Graham Walters (Doug Scroope), Beth's father arrives in Summer Bay announcing he has sold his farm and when it is revealed he has married the much younger Amanda Vale (Holly Brisley), Beth is disgusted and constantly finds herself at odds with Amanda, as she had previously tried to manipulate Scott into believing she was pregnant. When Graham suffers a massive heart attack and recovers in hospital, he makes peace with Beth, telling her that he does not want to continue living should he suffer a relapse. Graham suffers another heart attack and is pronounced brain dead. Beth and Amanda battle over turning the machine off. Amanda wins the fight and is pleased as she is Graham's wife and needs to keep him alive in order to render the pre-nuptial agreement invalid and gain his assets. Robbie later turns the machine off and Beth is shocked but understanding. Beth tells Amanda she does not care about the money but wants Graham's war medals, which Amanda later gives her.

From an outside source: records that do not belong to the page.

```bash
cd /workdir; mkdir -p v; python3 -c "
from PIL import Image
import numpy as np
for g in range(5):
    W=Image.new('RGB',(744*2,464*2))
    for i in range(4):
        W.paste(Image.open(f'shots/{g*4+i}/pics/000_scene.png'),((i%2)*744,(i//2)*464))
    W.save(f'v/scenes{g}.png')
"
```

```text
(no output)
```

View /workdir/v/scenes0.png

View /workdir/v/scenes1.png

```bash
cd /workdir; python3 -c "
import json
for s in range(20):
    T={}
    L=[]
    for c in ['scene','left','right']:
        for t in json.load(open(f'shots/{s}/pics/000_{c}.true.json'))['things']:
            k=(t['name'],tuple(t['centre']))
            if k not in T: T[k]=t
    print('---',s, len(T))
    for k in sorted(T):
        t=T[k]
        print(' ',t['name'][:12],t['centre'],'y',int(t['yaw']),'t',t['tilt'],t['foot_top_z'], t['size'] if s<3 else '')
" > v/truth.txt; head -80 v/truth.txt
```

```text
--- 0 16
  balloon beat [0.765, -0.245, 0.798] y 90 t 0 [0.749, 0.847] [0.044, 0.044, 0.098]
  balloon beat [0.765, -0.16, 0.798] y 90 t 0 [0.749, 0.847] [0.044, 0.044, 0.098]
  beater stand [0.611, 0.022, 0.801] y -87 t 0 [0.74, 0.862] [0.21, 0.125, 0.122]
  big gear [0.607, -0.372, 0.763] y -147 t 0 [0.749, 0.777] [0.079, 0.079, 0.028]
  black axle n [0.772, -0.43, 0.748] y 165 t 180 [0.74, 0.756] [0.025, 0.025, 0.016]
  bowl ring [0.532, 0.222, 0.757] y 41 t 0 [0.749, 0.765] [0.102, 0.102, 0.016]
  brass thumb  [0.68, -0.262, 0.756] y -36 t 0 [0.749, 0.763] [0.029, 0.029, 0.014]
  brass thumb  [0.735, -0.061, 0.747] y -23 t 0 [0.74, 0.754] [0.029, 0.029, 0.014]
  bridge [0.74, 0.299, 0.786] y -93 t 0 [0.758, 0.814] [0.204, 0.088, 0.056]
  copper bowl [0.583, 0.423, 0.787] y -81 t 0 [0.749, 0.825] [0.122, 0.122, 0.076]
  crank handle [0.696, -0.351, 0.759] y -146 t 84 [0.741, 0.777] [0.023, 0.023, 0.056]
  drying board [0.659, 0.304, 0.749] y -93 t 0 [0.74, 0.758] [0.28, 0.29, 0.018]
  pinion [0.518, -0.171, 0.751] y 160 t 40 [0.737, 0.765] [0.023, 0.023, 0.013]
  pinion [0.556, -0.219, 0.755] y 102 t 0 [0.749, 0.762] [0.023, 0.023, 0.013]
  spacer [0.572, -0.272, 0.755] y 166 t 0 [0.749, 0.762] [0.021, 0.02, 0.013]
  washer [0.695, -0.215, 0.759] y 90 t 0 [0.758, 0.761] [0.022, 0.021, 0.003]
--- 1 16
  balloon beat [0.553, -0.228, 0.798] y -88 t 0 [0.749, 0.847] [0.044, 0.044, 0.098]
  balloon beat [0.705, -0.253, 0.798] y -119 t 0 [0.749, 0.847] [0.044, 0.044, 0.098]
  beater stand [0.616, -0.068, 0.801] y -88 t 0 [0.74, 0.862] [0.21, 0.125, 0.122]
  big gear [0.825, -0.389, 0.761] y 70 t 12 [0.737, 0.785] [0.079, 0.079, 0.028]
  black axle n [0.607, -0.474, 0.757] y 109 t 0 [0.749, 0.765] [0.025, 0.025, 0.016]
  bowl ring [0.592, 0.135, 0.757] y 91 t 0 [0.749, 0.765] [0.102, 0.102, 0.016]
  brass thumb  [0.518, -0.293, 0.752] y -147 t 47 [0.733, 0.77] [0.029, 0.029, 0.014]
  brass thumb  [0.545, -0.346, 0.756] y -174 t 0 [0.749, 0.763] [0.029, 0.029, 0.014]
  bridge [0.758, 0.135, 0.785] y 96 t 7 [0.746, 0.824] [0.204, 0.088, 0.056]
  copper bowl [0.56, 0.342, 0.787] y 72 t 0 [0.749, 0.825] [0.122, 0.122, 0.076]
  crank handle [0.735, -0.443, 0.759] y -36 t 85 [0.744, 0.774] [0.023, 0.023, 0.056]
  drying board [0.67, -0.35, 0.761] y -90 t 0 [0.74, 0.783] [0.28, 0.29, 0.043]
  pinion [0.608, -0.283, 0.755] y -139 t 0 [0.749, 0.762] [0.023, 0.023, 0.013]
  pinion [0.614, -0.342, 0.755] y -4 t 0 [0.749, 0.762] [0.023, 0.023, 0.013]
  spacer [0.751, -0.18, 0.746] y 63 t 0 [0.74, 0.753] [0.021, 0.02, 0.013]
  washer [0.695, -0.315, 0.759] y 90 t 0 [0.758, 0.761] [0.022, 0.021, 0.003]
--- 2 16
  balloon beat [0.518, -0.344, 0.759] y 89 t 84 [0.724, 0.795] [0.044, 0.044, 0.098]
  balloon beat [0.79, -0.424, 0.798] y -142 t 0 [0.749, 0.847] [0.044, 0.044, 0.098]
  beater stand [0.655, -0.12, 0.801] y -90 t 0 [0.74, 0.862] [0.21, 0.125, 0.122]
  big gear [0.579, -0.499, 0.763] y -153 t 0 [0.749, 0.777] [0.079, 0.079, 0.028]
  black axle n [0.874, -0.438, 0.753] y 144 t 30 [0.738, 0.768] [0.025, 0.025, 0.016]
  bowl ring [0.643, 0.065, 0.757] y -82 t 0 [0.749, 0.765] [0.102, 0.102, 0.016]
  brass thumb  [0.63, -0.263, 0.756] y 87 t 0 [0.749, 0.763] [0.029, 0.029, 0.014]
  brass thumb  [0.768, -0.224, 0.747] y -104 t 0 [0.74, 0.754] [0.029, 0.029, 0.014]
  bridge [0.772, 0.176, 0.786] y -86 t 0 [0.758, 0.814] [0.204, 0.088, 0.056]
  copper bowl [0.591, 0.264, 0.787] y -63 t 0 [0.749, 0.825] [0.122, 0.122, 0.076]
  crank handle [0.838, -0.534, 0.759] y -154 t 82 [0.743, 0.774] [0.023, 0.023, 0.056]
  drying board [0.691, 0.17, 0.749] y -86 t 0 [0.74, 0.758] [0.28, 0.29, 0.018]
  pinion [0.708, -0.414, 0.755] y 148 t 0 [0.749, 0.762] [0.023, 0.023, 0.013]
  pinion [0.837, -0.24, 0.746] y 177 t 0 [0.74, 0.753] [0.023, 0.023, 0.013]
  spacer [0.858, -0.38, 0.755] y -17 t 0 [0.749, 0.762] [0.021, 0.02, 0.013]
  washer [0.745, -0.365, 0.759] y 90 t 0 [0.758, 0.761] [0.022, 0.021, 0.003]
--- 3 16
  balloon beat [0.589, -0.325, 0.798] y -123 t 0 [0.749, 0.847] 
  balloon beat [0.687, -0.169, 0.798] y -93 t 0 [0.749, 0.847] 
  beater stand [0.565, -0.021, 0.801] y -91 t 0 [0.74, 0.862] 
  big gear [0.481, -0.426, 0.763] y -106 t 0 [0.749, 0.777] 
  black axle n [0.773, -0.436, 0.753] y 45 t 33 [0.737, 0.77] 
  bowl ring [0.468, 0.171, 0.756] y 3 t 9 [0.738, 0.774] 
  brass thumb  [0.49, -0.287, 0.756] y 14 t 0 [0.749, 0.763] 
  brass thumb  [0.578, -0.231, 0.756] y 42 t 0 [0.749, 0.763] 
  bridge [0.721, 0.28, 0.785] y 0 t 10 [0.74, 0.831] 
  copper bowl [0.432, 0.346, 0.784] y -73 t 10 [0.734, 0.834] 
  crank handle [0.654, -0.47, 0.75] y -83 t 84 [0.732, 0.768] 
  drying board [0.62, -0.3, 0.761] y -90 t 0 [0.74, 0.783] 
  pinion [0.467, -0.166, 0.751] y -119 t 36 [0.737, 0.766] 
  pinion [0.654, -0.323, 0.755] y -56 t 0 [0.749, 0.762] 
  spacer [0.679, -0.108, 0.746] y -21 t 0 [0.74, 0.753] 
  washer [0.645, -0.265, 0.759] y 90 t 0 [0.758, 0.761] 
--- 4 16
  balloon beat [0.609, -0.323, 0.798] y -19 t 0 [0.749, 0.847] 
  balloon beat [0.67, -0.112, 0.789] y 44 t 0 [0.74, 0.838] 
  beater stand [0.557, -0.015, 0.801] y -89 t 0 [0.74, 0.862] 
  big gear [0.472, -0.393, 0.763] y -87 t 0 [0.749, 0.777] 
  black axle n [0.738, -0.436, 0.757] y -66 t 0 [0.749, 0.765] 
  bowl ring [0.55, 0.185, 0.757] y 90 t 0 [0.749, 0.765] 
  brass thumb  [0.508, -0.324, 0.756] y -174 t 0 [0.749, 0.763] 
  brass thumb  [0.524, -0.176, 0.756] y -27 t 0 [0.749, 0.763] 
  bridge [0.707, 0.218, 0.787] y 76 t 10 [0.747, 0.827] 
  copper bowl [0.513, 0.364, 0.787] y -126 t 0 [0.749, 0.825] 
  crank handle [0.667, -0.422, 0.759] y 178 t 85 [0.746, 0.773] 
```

Feeling trapped and longing to pursue her dreams of travelling the world, Beth is ready to go but Tony is firmly settled in Summer Bay. Tony supports her and she leaves to visit Scott and his partner Hayley Smith (Bec Cartwright) and their son, Noah in France then she visits Robbie, his wife Tasha (Isabel Lucas) and their daughter/stepdaughter Ella in America. On the day, Beth is due to return home, Kit goes into labour and Tony decides to wait for her to return. After Beth fails to appear, he assumes she has gone directly to the hospital and leaves to find her. On the way, Tony discovers a serious road traffic accident and is stopped by his son Jack (Paul O'Brien), who is one of the police officers on the scene who tries to break it to him that the body recovered from the wreckage is Beth. Tony, Kit and Matilda are left devastated and a memorial service for Beth is held in Summer Bay before her body is buried in her home town of Adelaide.

==Reception==
Sacha Molitorisz of The Sydney Morning Herald said that the episode featuring Beth and Rhys' wedding was better suited to "die hard fans". They criticised the plot for being "unengaging" and opined that the music, performances and dialogue were "painful" and "patchy".